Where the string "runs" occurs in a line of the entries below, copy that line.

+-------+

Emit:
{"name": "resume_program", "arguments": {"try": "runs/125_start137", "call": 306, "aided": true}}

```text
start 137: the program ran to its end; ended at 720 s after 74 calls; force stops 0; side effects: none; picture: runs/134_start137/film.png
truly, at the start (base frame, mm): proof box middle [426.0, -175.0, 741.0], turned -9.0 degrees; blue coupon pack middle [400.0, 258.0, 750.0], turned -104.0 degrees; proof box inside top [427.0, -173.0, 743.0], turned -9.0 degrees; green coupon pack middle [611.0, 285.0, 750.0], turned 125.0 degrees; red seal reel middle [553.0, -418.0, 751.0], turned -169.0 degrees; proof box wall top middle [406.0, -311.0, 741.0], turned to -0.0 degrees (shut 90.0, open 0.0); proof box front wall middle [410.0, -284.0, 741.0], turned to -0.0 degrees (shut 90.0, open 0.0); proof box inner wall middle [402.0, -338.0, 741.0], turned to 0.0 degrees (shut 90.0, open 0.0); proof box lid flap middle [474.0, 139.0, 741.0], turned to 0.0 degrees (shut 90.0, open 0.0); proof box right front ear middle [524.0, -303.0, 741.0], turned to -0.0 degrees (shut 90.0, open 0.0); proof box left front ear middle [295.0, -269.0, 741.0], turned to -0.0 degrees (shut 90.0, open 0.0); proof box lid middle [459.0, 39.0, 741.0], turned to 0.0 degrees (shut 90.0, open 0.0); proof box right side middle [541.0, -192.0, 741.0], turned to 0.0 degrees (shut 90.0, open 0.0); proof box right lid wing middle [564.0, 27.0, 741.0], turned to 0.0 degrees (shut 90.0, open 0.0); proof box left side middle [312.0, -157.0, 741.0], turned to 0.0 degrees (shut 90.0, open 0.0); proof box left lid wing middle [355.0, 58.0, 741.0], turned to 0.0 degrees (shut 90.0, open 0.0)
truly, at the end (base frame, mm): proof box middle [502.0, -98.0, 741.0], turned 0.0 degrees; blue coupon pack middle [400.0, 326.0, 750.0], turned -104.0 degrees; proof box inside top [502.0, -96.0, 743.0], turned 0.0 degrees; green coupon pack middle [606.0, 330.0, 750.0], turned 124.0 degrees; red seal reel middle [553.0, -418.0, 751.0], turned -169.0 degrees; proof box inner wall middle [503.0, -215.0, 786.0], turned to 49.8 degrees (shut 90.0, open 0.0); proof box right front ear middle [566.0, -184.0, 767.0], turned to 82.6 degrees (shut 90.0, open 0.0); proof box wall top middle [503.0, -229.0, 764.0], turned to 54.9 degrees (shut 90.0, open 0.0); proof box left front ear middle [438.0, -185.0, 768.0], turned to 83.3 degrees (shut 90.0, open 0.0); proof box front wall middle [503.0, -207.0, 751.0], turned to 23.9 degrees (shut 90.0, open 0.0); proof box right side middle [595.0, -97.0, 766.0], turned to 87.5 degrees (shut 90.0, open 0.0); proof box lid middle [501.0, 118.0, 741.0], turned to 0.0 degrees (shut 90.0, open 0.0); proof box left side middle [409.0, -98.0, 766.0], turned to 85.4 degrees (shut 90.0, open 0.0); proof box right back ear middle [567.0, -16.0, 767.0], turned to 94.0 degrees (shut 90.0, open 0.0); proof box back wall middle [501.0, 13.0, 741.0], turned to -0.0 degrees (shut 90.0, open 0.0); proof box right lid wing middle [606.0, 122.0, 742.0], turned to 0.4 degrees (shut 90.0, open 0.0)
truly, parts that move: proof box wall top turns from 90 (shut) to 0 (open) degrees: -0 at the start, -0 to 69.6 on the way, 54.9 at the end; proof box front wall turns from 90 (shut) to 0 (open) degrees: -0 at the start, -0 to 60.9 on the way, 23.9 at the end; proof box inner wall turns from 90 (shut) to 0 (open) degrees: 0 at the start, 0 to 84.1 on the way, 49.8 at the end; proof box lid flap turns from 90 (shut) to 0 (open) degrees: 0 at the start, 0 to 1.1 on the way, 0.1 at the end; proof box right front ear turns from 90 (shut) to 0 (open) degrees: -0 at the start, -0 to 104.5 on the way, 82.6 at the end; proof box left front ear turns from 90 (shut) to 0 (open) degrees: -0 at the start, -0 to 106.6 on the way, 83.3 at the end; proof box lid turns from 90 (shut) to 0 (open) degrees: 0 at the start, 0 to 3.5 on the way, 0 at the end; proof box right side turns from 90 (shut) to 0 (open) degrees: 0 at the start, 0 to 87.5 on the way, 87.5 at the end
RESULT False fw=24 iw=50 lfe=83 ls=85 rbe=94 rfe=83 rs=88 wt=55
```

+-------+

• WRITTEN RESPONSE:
{"name": "resume_program", "arguments": {"try": "runs/125_start137", "call": 306, "aided": true}}
start 137: the program ran to its end; ended at 720 s after 74 calls; force stops 0; side effects: none; picture: runs/134_start137/film.png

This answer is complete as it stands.